Mucha gente piensa que lo que diferencia a las empresas privadas de las públicas es que, mientras aquéllas tienen como objetivo maximizar el beneficio particular de sus propietarios, éstas se preocupan por el bien común. Por tanto, la privatización de cualquier empresa o servicio gestionado por el Estado debe ser considerado algo necesariamente malo y contrario a los intereses de la mayoría de la gente. A primera vista podría parecer adecuado, por tanto, que los servicios públicos sean provistos por entidades que no persigan el lucro de sus accionistas. Pero, cuando se observa la realidad, lo que se encuentra a menudo en las empresas públicas es mala gestión y mal servicio a los usuarios; y, además, se constata que su financiación exige, con mucha frecuencia, transferencias de fondos, que son pagadas al final por los contribuyentes.
Como la insatisfacción con respecto a lo que ofrecen es, en muchos casos, evidente, hay que buscar alguna justificación a esta paradoja. Y así se hace. En primer lugar, a quien critica el funcionamiento de una empresa o de un servicio público se le considera una persona antisocial y egoísta, merecedora de todo tipo de reproches. Y si no queda más remedio que aceptar que las cosas no funcionan todo lo bien que sería deseable, se argumenta que la causa del mal servicio es que el Estado no dedica suficientes recursos a la actividad en cuestión. Y tal actividad puede ser desde una clase de matemáticas a la resolución de un conflicto en los tribunales, pasando por una operación de apendicitis.
Lo políticamente correcto
En esta visión de la sociedad, la mayor parte de los problemas económicos tienen su origen en la codicia y la falta de espíritu cívico que caracteriza al sector privado. Y un ejemplo que se repite una y otra vez en nuestros días es la reciente crisis de nuestro sistema financiero. Tal cosa resulta, sin embargo, bastante curiosa porque los directivos de las instituciones bancarias que han tenido un comportamiento más irresponsable -y a menudo delictivo- han sido los de las cajas de ahorros, entidades controladas precisamente por políticos, sindicalistas y supuestos servidores públicos de todo tipo. Pero si queremos mantenernos dentro de los límites de la corrección política, tendremos que concluir que la respuesta a los problemas del sistema financiero español tiene que ser la creación de bancos públicos, que ofrezcan financiación barata a toda persona o empresa que lo necesite. Estas instituciones deberían ser gestionadas, naturalmente, por empleados públicos que serían gerentes ejemplares que en nada se parecerían a los directivos que han llevado a la ruina a un buen número de cajas de ahorros. Y soluciones similares se ofrecen para nuestro costoso e ineficiente sistema educativo, para unos transportes públicos que presentan año tras año unas cuentas de resultados ruinosas o para un sistema sanitario cuyos gastos son cada vez mayores, sin que sea posible adivinar hasta dónde pueden llegar, entre otras cosas, porque a las pocas Comunidades que se han atrevido a afrontar el problema, les ha resultado imposible reformar el sistema debido a los lobbies de trabajadores del sector, a buena parte de la opinión pública y a los tribunales de justicia.

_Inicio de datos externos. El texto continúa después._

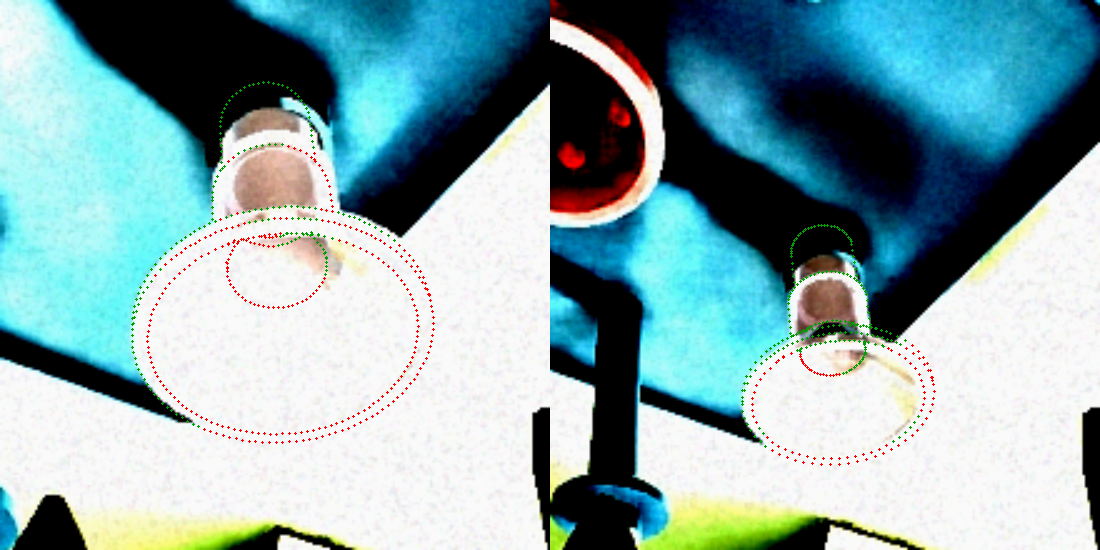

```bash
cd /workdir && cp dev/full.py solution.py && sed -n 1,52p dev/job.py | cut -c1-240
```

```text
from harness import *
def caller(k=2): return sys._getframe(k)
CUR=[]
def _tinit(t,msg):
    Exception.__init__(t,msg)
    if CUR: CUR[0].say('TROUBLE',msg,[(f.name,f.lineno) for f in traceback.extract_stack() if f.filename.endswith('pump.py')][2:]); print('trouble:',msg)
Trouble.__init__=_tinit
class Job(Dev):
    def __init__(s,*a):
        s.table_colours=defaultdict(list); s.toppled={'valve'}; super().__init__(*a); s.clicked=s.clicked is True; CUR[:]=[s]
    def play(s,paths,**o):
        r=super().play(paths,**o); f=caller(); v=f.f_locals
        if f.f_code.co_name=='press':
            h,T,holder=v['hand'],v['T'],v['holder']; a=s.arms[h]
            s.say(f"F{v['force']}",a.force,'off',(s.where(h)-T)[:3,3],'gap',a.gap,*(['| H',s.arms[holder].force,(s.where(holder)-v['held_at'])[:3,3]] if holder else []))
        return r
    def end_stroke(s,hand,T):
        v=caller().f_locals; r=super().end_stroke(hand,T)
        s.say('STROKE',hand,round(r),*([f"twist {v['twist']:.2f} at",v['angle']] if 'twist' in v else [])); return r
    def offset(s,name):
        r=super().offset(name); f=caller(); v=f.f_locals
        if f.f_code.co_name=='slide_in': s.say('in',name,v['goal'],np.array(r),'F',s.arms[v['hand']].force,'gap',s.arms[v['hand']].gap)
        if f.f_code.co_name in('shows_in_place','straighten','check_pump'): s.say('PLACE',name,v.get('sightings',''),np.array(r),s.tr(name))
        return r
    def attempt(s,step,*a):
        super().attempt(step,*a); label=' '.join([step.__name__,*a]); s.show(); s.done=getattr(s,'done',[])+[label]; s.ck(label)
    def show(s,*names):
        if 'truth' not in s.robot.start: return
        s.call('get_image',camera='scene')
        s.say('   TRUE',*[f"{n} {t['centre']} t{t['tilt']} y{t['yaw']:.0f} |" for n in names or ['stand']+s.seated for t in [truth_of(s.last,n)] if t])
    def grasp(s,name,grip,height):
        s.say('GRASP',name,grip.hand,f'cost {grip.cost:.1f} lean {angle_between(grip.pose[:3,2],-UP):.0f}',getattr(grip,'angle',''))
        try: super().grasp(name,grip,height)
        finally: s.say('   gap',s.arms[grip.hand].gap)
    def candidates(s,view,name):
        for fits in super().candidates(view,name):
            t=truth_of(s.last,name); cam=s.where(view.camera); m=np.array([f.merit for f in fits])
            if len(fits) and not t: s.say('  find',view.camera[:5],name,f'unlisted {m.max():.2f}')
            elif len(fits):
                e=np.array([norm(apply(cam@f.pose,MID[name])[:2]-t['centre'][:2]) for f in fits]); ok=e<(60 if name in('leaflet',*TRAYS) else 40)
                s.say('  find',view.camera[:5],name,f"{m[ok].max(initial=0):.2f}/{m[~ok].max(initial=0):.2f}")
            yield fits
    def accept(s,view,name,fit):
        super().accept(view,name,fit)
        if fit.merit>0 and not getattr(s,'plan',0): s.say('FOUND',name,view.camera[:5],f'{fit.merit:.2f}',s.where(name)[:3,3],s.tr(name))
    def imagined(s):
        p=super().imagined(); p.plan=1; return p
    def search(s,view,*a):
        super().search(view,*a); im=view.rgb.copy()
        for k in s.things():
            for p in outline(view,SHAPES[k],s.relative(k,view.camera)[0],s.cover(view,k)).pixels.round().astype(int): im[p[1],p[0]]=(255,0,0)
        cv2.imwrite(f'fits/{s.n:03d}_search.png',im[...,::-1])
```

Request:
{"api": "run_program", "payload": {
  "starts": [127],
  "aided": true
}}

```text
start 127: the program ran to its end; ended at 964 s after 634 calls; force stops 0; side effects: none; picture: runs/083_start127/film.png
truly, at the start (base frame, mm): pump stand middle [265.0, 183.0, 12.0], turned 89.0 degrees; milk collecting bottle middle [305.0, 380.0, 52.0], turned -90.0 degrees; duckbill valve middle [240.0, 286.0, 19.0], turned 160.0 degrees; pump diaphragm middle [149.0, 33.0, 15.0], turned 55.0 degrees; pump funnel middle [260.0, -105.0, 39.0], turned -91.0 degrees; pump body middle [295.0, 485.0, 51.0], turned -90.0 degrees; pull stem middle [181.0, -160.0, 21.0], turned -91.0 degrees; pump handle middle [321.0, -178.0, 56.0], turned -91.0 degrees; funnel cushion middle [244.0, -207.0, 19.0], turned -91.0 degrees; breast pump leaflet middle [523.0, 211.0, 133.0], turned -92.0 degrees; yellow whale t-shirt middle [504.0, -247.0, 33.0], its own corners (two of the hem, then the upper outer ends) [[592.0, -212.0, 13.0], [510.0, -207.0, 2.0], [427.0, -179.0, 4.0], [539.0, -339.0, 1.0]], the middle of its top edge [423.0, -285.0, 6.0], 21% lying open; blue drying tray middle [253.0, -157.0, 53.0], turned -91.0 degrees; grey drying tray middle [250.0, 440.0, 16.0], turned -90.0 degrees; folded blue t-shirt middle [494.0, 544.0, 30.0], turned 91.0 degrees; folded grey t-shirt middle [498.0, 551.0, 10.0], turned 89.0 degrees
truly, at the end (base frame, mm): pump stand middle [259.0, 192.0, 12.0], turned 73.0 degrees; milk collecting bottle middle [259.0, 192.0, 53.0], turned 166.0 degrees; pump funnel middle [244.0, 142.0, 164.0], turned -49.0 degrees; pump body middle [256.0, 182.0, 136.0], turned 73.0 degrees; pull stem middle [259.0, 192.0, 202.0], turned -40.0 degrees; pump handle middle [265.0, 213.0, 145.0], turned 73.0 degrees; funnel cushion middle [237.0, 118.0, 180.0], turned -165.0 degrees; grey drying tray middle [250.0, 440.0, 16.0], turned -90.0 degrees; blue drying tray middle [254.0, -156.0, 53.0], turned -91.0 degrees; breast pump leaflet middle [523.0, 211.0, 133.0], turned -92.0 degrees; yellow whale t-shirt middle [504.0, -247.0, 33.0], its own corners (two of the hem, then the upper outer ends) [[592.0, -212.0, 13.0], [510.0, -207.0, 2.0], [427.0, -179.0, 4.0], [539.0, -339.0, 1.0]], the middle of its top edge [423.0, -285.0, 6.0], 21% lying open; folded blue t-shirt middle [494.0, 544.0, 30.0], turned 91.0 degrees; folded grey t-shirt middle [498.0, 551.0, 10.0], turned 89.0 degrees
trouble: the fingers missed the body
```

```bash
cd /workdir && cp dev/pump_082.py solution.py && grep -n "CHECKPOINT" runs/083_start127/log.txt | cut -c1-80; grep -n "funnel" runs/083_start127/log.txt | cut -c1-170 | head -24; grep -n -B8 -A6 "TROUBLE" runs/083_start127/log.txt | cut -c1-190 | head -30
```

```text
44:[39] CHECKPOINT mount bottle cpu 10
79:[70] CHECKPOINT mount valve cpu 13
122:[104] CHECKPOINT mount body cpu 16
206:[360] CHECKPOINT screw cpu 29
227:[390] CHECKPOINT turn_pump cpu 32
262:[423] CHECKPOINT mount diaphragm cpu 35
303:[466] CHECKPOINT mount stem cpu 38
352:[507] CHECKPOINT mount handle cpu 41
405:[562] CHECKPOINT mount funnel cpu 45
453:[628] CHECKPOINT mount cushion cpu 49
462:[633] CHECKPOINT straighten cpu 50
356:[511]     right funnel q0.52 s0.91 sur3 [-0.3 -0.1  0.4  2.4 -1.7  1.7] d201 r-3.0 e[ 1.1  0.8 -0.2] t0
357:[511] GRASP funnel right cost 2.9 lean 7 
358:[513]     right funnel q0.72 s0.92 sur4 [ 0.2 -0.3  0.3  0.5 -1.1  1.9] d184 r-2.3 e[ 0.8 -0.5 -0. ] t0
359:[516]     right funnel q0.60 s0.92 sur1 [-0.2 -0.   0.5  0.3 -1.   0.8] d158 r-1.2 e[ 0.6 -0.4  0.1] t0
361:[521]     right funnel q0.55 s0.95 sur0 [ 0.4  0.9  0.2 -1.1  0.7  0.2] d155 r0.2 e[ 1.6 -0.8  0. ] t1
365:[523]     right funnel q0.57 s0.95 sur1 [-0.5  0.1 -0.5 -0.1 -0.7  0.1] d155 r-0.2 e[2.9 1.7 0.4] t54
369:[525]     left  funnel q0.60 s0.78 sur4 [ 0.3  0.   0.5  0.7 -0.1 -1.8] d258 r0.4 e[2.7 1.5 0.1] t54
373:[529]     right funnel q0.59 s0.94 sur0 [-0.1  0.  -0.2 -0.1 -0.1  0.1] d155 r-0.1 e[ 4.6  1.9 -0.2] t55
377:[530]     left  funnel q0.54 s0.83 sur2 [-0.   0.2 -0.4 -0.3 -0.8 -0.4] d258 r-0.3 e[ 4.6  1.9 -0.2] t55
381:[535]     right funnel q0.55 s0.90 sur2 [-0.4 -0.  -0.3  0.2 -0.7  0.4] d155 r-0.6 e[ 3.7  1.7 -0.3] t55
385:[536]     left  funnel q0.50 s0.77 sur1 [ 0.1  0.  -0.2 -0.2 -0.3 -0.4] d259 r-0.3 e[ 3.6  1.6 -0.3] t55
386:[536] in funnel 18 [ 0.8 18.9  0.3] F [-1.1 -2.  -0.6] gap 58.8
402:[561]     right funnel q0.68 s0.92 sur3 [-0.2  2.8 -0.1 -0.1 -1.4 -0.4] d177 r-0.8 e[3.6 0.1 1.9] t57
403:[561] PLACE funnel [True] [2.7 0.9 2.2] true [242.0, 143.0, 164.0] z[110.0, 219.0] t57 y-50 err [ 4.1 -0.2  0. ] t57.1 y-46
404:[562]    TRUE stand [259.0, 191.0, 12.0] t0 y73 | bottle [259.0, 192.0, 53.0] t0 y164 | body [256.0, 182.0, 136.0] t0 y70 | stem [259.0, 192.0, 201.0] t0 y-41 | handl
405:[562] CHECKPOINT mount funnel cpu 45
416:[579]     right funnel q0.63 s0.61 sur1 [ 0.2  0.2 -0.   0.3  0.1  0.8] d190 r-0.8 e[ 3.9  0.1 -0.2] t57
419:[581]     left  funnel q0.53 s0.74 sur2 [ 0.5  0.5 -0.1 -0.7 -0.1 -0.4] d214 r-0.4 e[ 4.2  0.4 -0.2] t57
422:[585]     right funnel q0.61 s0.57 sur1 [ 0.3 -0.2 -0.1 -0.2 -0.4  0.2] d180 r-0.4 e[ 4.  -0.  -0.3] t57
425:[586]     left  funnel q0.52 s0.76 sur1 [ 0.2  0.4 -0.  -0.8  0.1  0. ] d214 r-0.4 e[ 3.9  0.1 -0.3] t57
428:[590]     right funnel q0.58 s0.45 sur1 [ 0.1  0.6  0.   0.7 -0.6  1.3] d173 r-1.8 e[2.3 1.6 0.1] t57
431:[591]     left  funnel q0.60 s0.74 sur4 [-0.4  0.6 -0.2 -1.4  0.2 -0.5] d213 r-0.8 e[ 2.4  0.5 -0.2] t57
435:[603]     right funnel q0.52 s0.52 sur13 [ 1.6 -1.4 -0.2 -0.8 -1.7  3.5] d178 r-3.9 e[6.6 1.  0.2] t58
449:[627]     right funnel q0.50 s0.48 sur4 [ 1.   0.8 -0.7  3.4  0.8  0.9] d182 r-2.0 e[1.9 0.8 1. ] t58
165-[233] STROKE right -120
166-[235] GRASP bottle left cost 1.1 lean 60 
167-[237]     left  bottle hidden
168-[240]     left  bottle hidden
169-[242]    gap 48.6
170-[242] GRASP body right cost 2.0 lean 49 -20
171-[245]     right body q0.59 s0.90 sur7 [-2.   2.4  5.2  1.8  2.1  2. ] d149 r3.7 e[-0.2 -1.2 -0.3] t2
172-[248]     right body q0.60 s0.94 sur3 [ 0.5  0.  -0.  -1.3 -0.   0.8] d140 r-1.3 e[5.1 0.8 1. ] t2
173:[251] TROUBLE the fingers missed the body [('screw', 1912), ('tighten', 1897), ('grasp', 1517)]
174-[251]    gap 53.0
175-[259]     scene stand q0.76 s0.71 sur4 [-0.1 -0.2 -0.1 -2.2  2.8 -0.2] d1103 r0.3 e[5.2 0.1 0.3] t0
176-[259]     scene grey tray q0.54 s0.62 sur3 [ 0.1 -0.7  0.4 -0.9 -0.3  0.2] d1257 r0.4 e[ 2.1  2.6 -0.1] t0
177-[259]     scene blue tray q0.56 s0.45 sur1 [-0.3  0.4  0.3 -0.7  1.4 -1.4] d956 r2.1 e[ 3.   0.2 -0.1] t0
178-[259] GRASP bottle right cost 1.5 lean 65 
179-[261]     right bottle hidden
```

La teoría políticamente correcta afirma que no se debe ahorrar ni un euro en los servicios públicos; y que éstos deben ser provistos por empresas bajo el control de la Administración. Mientras quede una sola necesidad social sin cubrir y haya posibilidad de incrementar la recaudación fiscal, lo que hace falta es tener voluntad política para satisfacerla. No es una idea muy original, ciertamente; pero permite zanjar fácilmente cualquier debate en estos temas. Entre otras cosas, porque el concepto de coste de oportunidad -a qué renuncian los ciudadanos para financiar tales programas de gasto- está ausente de este tipo de razonamientos. Se procura, además, que el contribuyente no sepa lo que realmente le cuestan los servicios que recibe; y se ignora por completo el hecho de que los empleados públicos, exactamente igual que los privados, son maximizadores de sus propias funciones de utilidad; con el agravante de que el control de la eficiencia del gasto es mucho menor que en la empresa privada. El problema, sin embargo, no está en el personal. Lo que funciona mal son los incentivos que se ofrecen a quienes trabajan en el sector público. Y, en este campo, la Administración tiene mucho que aprender de la empresa privada.